Thursday, September 19, 2013
Hour of the Rat by Lisa Brackmann
Hour of the Rat, Lisa Brackmann. New York: Soho Press, Inc., 2013. e-book, 313 pps.
In this second book of a series, Lisa Brackmann continues the story of Ellie McEnroe. She is still living in Beijing. Her mother is visiting. Mom is a Christian who attends a church back home. While visiting her daughter, Mom falls for Ellie's creepy neighbor hard. Ellie is not happy with her mother's propensity for all things of a Christian nature. She is extremely unhappy with her mother's choice of lousy men.
Her war buddy Doug a.k.a. Dog, Turner calls and wants to know where his brother is. The brother Jason is missing in China somewhere. Not taking his bipolar meds.
Ellie gets a visit by the Domestic Security Department. They are not happy that her artist friend Zhang Jianli is still underground somewhere. She is not happy to have been dragged off to some stark business hotel to have tea and a talk with these two guys.
The computer game is in Hour of the Rat also but it does not figure as prominently. There is travel too, and action. And a dog.
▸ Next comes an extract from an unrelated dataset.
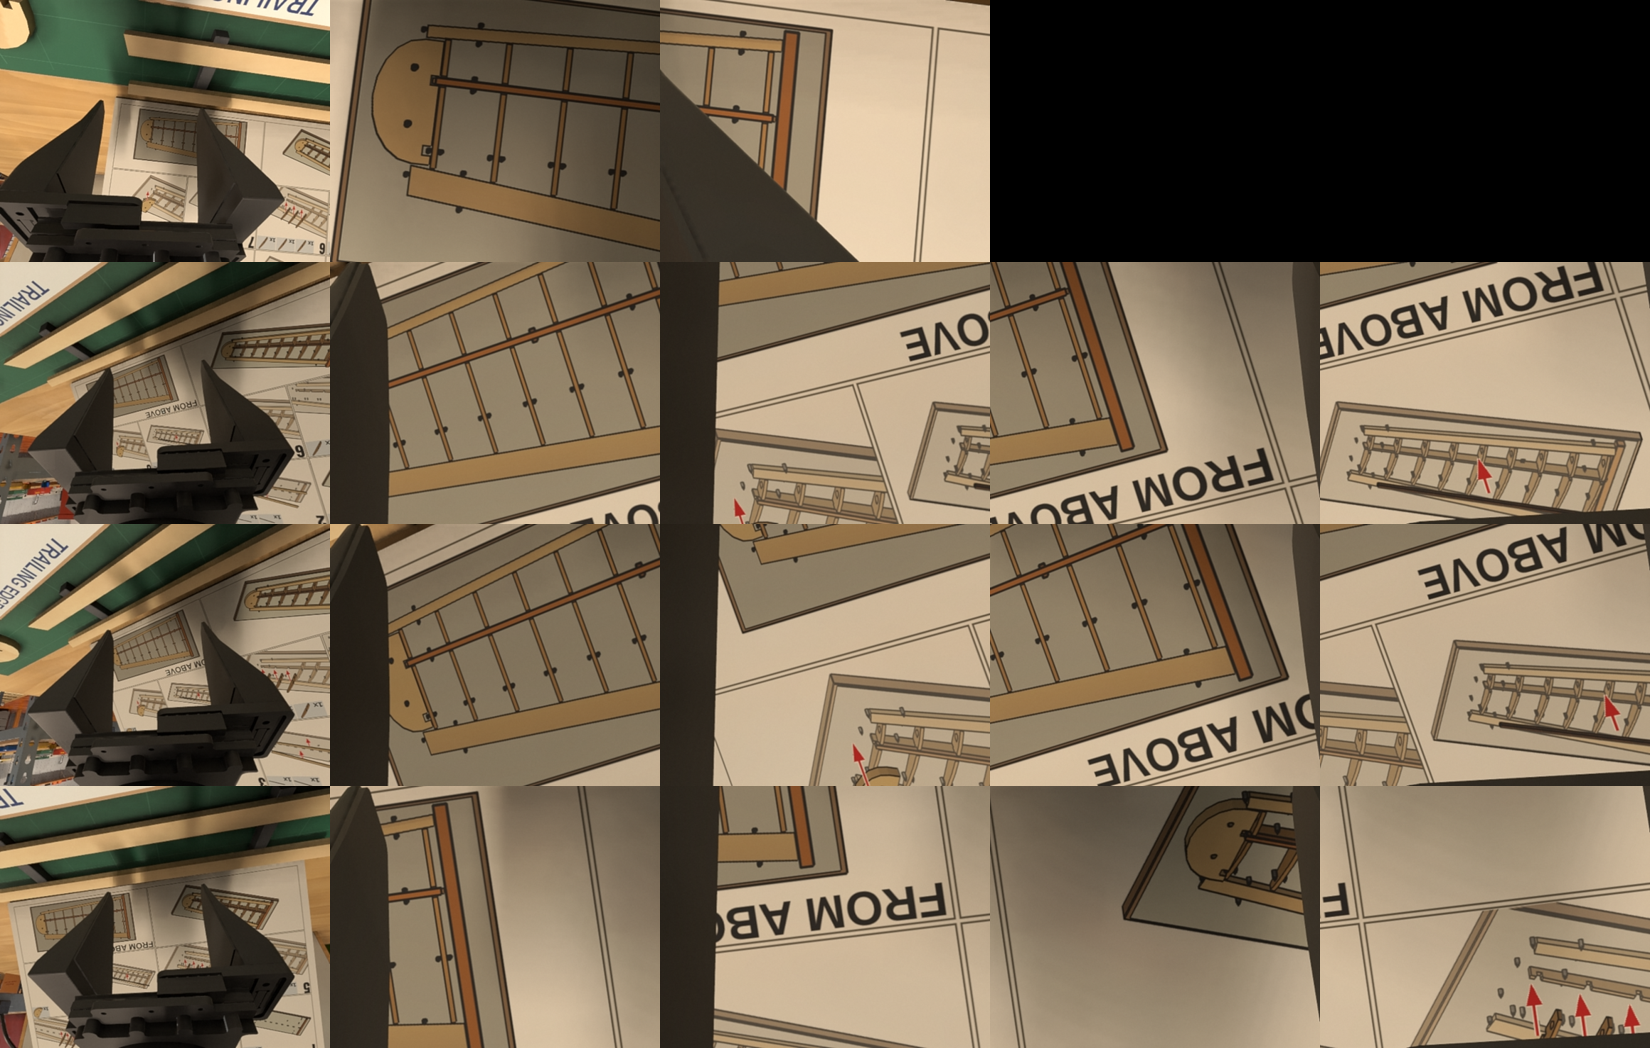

Monsanto is in this novel. Or a company with a Chinese name that sounds very much like it operates in the same way that Monsanto wants to. Sell seeds to farmers that will not die when farmers use the company pesticides and herbicides [but all other plants and weeds will]. The genetic engineering of the seeds is part of tweaking the proper response to the company pesticides and herbicides. Prohibit farmers and gardeners from harvesting the vegetables for seeds. If you want them, you have to buy the seeds or seedlings all over again next year. Big profits for the company. Business is business. In the novel, just as in real life, the company is a villain. GMOs are bad, m'kay?
sapphoqreviews says: Lisa Brackmann has proven herself to be a great writer of intricacies with this third novel. I like her books. Her characters come off as real. The sense of place in Hour of the Rat catapulted me into destinations I'd never been to [yet?]. Thoroughly enjoyable. If you aren't reading Lisa Brackmann's thrillers, you really ought to be. Highly recommended.